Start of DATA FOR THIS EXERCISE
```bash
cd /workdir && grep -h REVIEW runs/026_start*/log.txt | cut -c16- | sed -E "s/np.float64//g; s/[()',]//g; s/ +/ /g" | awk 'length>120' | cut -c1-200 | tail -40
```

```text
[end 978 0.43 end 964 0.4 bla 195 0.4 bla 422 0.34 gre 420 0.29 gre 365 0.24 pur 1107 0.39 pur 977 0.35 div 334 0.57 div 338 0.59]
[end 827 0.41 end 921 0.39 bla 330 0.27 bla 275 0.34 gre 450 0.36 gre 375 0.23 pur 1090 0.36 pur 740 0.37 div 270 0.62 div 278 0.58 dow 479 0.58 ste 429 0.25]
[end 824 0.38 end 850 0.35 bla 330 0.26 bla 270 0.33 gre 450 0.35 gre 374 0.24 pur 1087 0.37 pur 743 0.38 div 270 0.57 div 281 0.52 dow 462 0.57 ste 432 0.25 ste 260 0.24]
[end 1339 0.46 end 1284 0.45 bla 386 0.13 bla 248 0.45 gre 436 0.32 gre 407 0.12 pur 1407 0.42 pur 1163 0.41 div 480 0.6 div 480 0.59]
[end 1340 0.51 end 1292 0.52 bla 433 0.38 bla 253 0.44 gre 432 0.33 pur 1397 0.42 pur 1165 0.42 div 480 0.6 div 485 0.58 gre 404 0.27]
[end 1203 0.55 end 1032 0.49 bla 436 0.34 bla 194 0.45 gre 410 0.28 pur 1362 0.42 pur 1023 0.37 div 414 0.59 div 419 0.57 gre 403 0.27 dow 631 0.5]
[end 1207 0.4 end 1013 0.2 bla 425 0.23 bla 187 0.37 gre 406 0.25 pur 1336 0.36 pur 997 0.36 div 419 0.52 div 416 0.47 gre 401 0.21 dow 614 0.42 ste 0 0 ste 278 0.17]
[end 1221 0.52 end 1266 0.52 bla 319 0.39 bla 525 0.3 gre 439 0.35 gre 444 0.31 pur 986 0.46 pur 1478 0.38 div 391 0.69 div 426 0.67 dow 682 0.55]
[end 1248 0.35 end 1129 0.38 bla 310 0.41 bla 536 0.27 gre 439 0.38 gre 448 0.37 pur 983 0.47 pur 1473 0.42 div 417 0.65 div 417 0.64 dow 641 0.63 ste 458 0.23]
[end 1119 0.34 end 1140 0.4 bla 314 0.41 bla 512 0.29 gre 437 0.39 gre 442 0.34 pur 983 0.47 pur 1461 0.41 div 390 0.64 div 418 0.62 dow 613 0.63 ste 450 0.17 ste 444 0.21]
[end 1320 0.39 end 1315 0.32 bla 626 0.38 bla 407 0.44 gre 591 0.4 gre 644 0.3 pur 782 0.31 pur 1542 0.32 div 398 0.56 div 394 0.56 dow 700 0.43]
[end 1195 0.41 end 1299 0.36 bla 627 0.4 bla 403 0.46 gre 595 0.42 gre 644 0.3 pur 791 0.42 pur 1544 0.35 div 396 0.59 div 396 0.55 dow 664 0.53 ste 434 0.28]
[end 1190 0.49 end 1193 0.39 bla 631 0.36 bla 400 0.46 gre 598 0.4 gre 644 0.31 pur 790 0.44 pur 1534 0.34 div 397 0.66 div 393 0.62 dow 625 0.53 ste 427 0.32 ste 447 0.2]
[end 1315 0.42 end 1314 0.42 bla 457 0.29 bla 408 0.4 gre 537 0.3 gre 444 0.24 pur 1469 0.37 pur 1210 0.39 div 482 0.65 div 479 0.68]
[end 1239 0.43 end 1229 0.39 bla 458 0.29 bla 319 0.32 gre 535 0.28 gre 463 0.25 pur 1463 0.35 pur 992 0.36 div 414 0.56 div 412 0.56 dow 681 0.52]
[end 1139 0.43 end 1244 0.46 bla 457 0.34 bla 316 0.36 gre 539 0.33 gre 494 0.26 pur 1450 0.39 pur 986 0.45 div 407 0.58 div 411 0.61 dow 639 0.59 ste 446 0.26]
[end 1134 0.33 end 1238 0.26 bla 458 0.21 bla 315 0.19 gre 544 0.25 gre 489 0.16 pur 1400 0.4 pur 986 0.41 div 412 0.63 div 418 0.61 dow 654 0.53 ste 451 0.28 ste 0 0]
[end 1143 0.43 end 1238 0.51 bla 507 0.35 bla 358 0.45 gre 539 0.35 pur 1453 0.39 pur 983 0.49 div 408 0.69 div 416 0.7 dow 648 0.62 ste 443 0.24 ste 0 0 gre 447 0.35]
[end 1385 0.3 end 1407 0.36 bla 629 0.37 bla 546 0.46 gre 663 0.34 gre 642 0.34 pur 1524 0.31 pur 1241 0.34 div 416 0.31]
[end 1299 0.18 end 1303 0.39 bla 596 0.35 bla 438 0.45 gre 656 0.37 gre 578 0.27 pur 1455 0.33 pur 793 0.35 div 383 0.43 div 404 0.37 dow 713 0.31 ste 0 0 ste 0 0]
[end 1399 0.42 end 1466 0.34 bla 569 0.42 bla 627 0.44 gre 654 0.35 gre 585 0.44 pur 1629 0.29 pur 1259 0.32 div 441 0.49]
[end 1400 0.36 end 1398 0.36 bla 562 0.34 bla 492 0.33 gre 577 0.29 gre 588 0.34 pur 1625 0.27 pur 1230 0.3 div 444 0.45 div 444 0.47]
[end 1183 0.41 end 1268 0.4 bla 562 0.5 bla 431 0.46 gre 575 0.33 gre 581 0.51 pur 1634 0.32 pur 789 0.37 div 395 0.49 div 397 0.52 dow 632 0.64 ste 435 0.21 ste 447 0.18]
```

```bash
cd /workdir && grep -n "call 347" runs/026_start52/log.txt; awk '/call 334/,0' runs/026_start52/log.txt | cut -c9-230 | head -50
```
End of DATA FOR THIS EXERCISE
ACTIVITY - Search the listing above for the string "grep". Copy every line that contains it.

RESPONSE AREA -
cd /workdir && grep -h REVIEW runs/026_start*/log.txt | cut -c16- | sed -E "s/np.float64//g; s/[()',]//g; s/ +/ /g" | awk 'length>120' | cut -c1-200 | tail -40
cd /workdir && grep -n "call 347" runs/026_start52/log.txt; awk '/call 334/,0' runs/026_start52/log.txt | cut -c9-230 | head -50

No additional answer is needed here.